Cuando hablo de protocolos me refiero a una ampliación de la cuarta definición que para este término incluye el Diccionario de la Real Academia Española: 4. m. Plan escrito y detallado de un experimento científico, un ensayo clínico o una actuación médica. He dicho definición ampliada, en cuanto hoy los protocolos han invadido otros campos de la actividad humana.
En cuanto a la definición que hace el DRAE de la burocracia, no puedo resistir la tentación de incluirla completa, por cuanto constituye tanto una relación histórica como una valoración:
burocracia. (Del fr. bureaucratie, y este de bureau ‘oficina, escritorio’ y -cratie ‘-cracia’).
1. f. Organización regulada por normas que establecen un orden racional para distribuir y gestionar los asuntos que le son propios.
2. f. Conjunto de los servidores públicos.

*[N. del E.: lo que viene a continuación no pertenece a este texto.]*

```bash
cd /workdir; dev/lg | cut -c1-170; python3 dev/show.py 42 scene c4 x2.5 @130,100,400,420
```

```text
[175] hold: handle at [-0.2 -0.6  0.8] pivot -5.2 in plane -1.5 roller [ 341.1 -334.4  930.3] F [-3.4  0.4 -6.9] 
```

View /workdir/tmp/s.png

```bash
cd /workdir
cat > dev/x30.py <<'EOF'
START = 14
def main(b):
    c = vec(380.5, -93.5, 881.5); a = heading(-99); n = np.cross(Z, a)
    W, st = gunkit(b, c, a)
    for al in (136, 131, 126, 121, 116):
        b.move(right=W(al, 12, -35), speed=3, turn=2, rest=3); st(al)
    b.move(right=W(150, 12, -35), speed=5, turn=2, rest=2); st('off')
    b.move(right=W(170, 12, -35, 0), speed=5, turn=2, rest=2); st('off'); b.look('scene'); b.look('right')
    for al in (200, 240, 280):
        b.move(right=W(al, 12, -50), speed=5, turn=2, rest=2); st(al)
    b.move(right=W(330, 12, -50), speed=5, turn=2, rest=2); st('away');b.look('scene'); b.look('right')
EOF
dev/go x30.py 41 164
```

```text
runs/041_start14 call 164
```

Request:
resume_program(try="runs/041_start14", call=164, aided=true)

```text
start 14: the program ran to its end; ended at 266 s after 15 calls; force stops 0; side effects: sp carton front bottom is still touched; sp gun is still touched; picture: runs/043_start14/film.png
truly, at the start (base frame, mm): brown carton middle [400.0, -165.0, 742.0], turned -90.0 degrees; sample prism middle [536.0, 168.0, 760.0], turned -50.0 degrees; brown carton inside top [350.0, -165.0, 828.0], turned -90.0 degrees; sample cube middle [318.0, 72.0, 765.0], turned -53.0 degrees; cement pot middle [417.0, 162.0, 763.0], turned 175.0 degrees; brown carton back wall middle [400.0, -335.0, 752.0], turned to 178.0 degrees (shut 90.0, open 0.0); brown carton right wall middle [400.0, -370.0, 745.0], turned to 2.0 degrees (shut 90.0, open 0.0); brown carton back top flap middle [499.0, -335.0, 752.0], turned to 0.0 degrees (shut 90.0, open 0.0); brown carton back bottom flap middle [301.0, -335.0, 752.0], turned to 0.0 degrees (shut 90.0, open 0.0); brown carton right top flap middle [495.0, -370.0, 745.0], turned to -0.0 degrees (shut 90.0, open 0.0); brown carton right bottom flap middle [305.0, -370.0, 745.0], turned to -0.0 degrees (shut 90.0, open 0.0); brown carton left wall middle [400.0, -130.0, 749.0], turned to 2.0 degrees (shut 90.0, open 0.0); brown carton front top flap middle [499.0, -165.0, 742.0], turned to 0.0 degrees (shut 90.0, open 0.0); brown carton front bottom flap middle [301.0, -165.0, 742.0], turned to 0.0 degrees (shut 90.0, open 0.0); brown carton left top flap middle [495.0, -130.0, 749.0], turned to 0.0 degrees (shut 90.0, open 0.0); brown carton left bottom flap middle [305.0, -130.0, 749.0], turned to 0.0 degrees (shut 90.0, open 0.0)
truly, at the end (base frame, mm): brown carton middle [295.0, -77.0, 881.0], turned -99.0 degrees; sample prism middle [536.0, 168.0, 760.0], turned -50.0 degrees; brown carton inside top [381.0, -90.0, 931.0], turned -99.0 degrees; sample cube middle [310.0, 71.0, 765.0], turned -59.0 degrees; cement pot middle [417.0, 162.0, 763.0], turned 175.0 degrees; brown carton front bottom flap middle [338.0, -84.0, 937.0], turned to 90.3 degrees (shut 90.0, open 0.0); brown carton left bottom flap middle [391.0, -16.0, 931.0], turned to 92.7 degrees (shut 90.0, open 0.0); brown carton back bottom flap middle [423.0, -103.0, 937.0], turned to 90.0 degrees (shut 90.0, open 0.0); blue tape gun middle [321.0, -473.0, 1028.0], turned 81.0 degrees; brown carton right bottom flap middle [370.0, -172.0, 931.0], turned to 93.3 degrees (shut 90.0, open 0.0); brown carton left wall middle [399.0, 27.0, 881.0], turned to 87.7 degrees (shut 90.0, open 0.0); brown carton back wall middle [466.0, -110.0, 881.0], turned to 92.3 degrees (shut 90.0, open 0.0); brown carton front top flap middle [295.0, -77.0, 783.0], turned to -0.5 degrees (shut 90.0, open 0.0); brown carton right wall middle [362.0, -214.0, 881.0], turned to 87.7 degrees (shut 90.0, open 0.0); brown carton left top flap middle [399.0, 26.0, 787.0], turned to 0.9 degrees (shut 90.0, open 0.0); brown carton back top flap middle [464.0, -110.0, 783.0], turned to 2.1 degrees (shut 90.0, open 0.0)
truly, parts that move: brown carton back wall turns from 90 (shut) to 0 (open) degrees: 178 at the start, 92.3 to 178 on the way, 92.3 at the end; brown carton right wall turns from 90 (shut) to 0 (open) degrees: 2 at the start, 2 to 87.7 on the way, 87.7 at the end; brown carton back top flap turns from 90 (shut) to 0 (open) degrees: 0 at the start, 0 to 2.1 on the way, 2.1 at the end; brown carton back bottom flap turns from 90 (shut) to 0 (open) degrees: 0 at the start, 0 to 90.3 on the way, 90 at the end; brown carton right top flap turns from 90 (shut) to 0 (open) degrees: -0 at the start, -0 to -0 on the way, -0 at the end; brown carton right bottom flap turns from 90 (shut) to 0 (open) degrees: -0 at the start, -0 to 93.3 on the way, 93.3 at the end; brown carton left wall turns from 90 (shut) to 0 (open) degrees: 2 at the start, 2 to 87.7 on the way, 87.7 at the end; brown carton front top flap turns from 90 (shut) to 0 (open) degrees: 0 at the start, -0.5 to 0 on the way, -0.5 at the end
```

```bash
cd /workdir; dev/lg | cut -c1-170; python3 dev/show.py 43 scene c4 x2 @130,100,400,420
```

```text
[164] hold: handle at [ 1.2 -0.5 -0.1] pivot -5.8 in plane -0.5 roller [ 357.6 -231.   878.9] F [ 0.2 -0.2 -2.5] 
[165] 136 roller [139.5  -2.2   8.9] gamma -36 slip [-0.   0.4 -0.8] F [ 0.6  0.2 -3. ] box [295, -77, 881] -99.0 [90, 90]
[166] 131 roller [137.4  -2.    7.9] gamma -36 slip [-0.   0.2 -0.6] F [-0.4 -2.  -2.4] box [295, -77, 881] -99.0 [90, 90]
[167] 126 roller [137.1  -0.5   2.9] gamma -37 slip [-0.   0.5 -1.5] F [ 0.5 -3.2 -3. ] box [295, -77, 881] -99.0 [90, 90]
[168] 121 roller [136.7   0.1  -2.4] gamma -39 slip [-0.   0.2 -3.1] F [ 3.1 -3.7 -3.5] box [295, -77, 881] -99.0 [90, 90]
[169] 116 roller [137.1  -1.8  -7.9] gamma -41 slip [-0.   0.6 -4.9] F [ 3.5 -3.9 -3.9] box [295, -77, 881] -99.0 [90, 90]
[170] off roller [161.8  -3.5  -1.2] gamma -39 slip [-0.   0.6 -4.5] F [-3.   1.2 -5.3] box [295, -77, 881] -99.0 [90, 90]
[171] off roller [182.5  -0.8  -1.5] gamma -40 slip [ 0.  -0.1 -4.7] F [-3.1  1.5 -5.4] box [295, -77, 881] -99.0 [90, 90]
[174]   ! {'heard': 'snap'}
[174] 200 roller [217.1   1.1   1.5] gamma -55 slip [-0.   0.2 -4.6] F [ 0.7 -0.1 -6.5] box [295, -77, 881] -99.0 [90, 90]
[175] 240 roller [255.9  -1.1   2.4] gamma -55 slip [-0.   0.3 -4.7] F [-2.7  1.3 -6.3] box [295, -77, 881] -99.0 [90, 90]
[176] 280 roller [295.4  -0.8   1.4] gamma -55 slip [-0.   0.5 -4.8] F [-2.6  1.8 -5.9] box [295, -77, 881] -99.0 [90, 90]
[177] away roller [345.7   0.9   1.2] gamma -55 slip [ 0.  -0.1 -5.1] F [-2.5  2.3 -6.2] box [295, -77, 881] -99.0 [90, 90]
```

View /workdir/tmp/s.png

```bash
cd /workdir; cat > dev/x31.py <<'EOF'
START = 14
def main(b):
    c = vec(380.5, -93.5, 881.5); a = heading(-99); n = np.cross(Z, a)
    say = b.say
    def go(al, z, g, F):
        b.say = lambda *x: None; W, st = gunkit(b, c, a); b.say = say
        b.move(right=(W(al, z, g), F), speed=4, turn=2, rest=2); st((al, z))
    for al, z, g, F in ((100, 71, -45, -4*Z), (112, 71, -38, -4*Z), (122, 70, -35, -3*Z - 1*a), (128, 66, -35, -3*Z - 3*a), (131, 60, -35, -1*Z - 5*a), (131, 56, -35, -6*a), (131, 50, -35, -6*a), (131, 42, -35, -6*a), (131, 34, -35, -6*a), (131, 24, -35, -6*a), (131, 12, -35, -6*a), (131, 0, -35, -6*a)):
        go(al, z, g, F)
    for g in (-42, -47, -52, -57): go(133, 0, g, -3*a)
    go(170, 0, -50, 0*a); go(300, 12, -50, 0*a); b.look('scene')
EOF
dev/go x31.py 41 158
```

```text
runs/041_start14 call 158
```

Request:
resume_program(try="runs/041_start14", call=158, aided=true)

3. f. Influencia excesiva de los funcionarios en los asuntos públicos.
4. f. Administración ineficiente a causa del papeleo, la rigidez y las formalidades superfluas.
En resumen, la burocracia justifica su existencia debido al primer punto y los encargados de mantenerla son los nombrados en el segundo punto. Pero, al entrar en juego el tercer punto, ha terminado por convertirse en el cuarto punto. Sin embargo, para ser justos, se debería incluir otro punto intermedio que contenga a los verdaderos responsables de la ineficiencia: los burrócratas.